On top one should apply the general principles of good experimental design (replication, blocking and randomisation) as outlined for the AP-MS workflow.
"Proximity-dependent biotinylation approaches performed on a single bait protein can generate hundreds to thousands of putative partner identifications (with parameters such as the amount of material and the sensitivity of the mass spectrometer significantly influencing these numbers). Importantly, however, in most cases the majority of these proteins are not true proximity partners for the bait of interest. Many are instead: biotin-labeled in the absence of the recombinant enzyme (e.g. endogenously biotinylated proteins such as mitochondrial carboxylases); proteins that are promiscuously biotinylated with most baits (e.g. with BioID in HEK293 cells, filamin A belongs to this category), or; proteins that bind non-specifically to the affinity support (sepharose or other bead types)."
Proximity Labeling
Table of contents
General description
In proximity-dependent biotinylation experiments a protein of interest (bait) is fused with a promiscuous enzymatic activity that allows marking proteins in close vicinity. Typical enzymes are protein biotin ligases or peroxidases.

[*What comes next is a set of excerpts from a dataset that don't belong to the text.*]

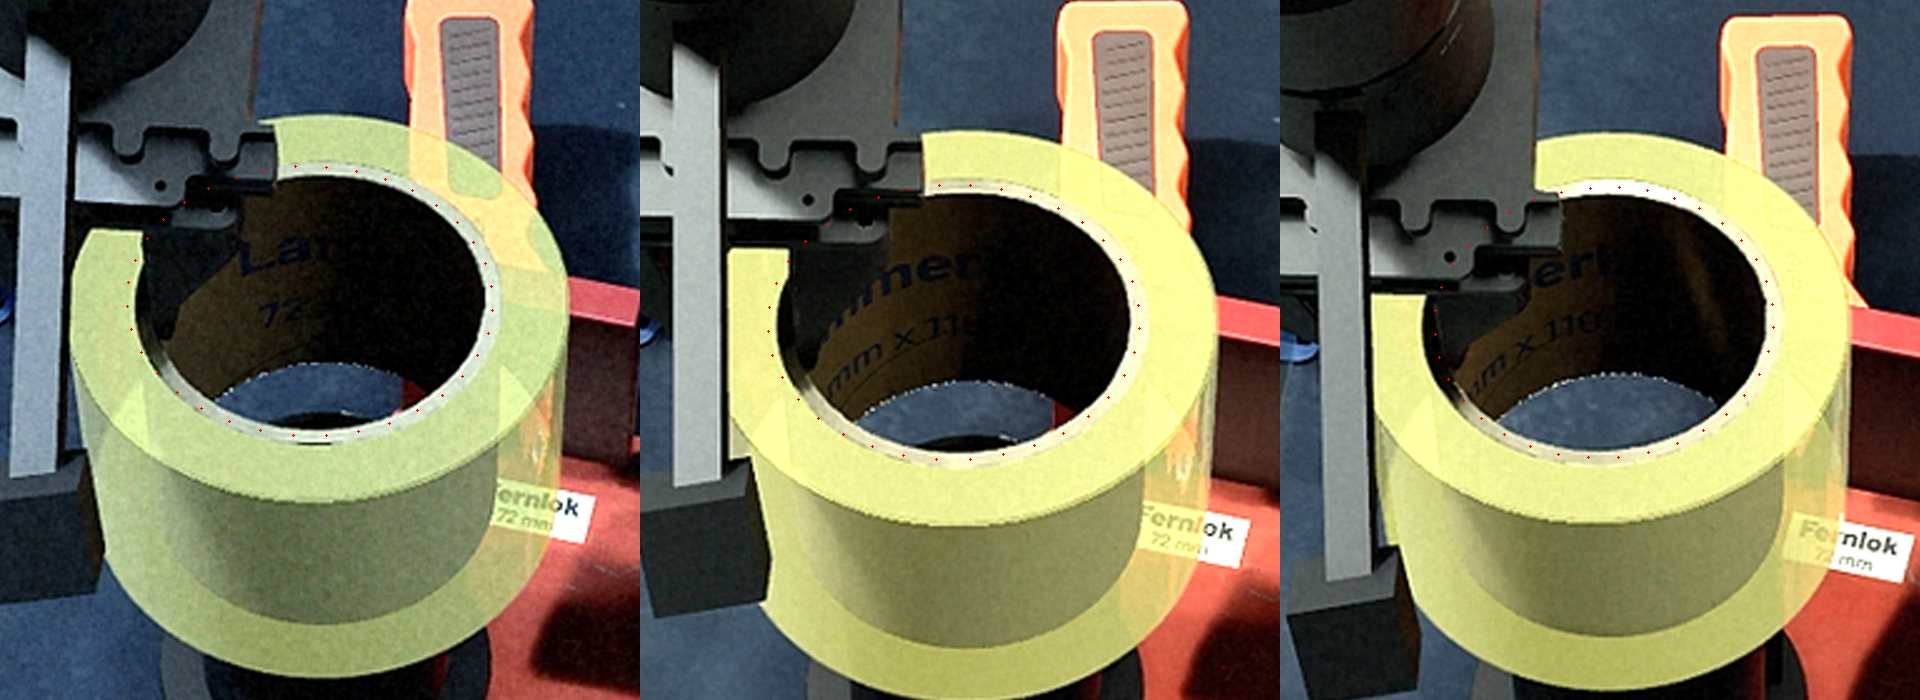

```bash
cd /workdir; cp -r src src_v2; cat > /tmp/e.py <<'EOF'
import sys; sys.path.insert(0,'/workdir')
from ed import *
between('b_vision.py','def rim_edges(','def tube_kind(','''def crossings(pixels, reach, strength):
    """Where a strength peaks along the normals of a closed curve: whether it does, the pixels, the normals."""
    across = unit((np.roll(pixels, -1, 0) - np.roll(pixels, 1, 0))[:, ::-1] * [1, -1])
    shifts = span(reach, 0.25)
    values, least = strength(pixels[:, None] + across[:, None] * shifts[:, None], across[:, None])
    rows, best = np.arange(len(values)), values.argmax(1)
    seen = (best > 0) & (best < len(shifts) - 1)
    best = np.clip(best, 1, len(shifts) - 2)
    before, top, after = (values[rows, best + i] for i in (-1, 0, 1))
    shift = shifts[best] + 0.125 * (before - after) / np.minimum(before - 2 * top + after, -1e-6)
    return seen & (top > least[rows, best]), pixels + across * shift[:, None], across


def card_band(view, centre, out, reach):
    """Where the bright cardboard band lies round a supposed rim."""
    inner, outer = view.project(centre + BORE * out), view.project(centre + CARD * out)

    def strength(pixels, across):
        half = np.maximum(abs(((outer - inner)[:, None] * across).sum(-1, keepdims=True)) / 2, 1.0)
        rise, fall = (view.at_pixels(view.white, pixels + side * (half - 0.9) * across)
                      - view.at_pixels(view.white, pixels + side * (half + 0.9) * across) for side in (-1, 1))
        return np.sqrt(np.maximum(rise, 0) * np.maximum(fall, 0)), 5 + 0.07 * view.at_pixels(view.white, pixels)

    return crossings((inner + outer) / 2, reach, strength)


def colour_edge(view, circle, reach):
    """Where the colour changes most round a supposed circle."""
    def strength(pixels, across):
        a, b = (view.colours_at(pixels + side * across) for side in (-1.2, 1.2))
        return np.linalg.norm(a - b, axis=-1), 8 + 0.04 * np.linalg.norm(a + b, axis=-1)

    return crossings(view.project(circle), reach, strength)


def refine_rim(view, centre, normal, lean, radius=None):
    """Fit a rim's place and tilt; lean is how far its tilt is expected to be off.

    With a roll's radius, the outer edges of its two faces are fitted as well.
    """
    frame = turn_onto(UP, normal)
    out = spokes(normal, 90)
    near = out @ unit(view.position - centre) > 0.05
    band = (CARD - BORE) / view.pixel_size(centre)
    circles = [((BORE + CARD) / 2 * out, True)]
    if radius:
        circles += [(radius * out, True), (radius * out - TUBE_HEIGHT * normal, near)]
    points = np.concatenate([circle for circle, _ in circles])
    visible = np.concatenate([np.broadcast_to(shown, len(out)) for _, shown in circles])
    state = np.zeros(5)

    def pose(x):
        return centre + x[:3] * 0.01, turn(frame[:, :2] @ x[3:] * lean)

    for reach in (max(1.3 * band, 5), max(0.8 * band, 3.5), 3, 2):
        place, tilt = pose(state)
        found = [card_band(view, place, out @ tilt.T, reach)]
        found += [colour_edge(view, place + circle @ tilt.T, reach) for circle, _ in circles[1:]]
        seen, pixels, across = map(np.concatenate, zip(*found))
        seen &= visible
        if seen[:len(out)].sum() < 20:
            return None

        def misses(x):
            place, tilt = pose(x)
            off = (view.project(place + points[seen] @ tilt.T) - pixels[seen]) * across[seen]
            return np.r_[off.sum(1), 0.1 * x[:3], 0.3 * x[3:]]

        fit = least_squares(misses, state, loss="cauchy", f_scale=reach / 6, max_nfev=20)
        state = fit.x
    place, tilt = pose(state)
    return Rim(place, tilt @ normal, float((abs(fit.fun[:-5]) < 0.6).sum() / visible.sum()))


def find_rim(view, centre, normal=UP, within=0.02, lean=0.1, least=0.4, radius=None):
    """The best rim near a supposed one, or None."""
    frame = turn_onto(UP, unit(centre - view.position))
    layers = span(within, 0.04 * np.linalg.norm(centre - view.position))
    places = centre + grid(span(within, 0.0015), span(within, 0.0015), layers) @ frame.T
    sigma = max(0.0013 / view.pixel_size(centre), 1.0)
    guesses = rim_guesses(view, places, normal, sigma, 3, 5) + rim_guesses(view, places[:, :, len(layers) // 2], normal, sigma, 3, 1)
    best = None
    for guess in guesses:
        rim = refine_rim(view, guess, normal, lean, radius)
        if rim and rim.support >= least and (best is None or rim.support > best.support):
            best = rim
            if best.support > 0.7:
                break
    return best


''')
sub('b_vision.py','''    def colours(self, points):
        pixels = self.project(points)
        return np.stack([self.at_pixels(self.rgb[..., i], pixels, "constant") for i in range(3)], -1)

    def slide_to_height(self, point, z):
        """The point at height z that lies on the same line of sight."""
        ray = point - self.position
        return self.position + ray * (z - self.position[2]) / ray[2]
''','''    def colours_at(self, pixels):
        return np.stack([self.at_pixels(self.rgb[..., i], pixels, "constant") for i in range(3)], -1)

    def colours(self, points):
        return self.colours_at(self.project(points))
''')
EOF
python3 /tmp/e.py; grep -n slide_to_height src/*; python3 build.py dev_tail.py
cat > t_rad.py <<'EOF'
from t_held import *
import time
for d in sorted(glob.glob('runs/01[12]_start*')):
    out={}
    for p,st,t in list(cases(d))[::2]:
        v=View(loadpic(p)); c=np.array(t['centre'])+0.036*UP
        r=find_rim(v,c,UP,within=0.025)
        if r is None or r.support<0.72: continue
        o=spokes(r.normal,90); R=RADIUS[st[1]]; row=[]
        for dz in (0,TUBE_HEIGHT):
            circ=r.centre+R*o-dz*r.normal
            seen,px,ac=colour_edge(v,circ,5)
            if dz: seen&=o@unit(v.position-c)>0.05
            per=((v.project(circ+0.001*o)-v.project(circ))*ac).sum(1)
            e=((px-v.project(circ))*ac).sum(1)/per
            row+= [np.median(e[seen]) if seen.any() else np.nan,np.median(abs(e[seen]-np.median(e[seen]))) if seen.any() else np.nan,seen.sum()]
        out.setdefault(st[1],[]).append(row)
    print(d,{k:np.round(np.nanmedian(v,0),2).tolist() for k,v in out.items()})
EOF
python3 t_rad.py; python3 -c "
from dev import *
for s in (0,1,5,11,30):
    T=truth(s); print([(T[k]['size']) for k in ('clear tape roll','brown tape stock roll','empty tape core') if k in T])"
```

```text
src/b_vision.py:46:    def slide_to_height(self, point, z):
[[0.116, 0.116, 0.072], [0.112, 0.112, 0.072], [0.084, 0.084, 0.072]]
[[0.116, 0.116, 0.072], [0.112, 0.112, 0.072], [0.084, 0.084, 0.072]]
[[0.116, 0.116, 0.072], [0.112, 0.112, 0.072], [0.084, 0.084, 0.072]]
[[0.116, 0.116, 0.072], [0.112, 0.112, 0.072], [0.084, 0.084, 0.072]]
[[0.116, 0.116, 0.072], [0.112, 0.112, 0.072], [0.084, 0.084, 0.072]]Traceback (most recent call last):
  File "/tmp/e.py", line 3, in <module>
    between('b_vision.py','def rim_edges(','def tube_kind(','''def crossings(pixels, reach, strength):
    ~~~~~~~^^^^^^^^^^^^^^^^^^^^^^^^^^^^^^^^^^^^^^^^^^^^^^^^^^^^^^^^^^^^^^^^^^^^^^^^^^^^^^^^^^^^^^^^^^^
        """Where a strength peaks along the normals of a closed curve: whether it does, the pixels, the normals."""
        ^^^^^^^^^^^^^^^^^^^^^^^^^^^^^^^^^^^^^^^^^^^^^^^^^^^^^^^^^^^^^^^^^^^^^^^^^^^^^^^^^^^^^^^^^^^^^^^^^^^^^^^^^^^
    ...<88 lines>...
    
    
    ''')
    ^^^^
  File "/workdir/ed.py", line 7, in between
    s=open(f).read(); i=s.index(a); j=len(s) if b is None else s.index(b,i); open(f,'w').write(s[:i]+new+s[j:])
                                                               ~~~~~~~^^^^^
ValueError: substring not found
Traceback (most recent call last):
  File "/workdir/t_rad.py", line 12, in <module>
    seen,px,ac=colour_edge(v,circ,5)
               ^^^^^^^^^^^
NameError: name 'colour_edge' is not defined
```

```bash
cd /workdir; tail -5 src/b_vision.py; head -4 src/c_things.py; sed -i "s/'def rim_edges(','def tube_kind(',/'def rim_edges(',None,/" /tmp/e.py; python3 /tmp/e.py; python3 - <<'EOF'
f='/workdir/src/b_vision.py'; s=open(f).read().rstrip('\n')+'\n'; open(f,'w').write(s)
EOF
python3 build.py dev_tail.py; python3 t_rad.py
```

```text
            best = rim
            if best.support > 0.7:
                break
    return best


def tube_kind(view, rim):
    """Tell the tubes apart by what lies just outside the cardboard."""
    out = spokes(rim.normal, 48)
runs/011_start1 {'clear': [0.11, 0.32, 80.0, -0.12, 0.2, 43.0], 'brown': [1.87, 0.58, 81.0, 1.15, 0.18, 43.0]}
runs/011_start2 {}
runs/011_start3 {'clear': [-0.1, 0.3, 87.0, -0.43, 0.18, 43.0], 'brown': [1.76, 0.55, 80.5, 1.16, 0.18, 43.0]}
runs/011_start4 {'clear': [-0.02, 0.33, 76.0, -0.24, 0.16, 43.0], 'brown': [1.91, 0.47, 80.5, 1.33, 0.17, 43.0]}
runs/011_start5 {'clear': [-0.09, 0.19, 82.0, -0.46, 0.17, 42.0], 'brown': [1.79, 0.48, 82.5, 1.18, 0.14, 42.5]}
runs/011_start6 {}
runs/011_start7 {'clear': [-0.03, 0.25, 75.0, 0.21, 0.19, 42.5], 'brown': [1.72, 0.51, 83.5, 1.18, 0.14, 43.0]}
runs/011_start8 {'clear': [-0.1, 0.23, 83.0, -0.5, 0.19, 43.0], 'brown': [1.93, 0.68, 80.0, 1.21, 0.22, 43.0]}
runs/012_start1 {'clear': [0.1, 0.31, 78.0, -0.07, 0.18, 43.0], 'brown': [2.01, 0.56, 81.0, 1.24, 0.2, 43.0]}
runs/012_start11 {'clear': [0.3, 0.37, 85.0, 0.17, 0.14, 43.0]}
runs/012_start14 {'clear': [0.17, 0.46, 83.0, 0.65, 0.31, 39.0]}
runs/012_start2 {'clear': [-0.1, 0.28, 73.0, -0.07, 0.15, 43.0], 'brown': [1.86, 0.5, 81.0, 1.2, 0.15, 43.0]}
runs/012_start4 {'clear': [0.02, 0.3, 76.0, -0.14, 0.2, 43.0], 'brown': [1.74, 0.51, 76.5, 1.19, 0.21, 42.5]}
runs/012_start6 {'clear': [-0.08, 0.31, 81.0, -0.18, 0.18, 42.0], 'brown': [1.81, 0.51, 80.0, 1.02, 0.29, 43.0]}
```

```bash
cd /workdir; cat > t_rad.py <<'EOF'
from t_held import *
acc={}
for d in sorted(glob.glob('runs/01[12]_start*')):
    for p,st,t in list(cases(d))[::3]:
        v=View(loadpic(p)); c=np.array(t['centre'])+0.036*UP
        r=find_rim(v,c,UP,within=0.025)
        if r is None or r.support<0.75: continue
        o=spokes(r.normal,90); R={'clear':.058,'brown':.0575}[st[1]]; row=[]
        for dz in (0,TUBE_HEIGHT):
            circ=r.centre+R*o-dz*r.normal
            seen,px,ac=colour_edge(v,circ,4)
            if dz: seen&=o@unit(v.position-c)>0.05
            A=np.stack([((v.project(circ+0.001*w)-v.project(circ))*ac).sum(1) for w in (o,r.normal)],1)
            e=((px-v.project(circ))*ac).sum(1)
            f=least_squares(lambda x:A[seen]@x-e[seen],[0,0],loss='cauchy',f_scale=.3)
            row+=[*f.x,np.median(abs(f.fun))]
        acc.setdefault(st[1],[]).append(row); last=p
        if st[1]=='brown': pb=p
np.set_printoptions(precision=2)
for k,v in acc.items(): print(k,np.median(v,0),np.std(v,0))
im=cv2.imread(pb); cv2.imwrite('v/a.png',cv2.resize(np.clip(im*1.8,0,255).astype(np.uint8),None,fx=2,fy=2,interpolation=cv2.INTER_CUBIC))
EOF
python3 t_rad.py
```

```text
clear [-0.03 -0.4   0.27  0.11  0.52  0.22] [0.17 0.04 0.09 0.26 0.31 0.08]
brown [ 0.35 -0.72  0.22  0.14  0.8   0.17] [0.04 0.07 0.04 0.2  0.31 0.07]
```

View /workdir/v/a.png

Biotin ligases (BirA, BioID2, TurboID, miniTurboID) use biotin as a substrate and modify lysine residues in nearby proteins, whereas peroxidases (HRP, APEX, APEX2) convert biotin-phenol to short lived radicals in the presence of peroxide, finally leading to tyrosine biotinylation of proteins. This biotin modification is afterwards used as purification handle exploiting conventional streptavidin capture methods. In contrast to AP-MS workflows this allows using very harsh lysis and purification conditions, since prey proteins are not enriched via weak interactions. This also allows detecting rather transient kiss-and-run type of contacts between proteins, or marking the proteome in a cellular compartment.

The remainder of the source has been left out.